Dziennik/Gazeta Prawna: Zwei Instrumente, der Ukraine zu helfen
Der Westen hat generell zwei Instrumente, um Putin von einer weiteren Eskalation abzubringen, sagt indes im Gespräch mit dem Wirtschaftsblatt Dziennik/Gazeta Prawna der Chef des Polnischen Instituts für Internationale Angelegenheiten Sławomir Dębski. Das erste seien die finanziellen Kosten der Sanktionen für Russland. Das zweite sei die Unterstützung der Ukraine. Die Ukrainer, so Dębski, würden die Verluste durch die Kriegsgefahr schon jetzt auf 3 Milliarden Dollar schätzen. Die deutsche Außenministerin Annalene Baerbock habe zuletzt gesagt, dass Deutschland bereit ist, die wirtschaftlichen Kosten der Krise zu schultern. Nun müsse man Deutschland an diese Deklaration erinnern. Denn Deutschland trage eine große Verantwortung für die aktuelle Situation. In den letzten 20 Jahren habe die Bundesrepublik in Russland investiert, Pipelines gebaut und erklärt, dass dies die Demokratie durch Handel stärken wird. Nun wäre es angebracht, sich in der Ukraine zu engagieren, um die Mitverantwortung an der Zerstörung der Sicherheitsordnung in Europa zu kompensieren. Polen, so Dębski, werde als Staat der NATO-Ostflanke Deutschland und seinen Seelenfrieden verteidigen. Wenn Deutschland jedoch selbst nicht aufrüsten wolle, dann sollte es wenigstens seinen Verbündeten helfen, dies zu tun. Dasselbe betreffe die USA, die in ihren Magazinen einige Tausend Panzer hätten. Das seien keine neuen Panzer, aber trotzdem weitaus besser, als die polnischen T-72. Wozu sollten sie in Texas bleiben? Die Amerikaner sollten erwägen, diese Panzer Polen zur Verfügung zu stellen, so Dębski im Gespräch mit Dziennik/Gazeta Prawna.

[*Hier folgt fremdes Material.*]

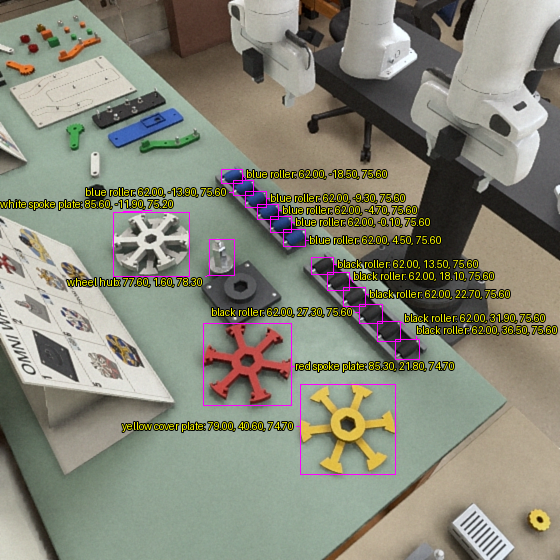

Gazeta Wyborcza: Entweder Europa, oder Putins Russland
Und der Publizist der linksliberalen Gazeta Wyborcza Bartosz Wieliński appelliert an die Regierung, sich klar von anti-europäischen und mit Russland sympathisierenden Politikern, wie Marine Le Pen, Matteo Salvini oder Viktor Orban zu distanzieren. Heute müsse man klar sagen: Wer die Europäische Union schwächen wolle, handle im Interesse Russlands. Daher sei es jetzt höchste Zeit, den sich seit sechs Jahren hinziehenden Konflikt mit der EU zu beenden und die vollständige Unabhängigkeit von Richtern wiederherzustellen. Entweder Europa, oder Putins Russland. Einen dritten Weg gibt es nicht, so Bartosz Wieliński in der Gazeta Wyborcza.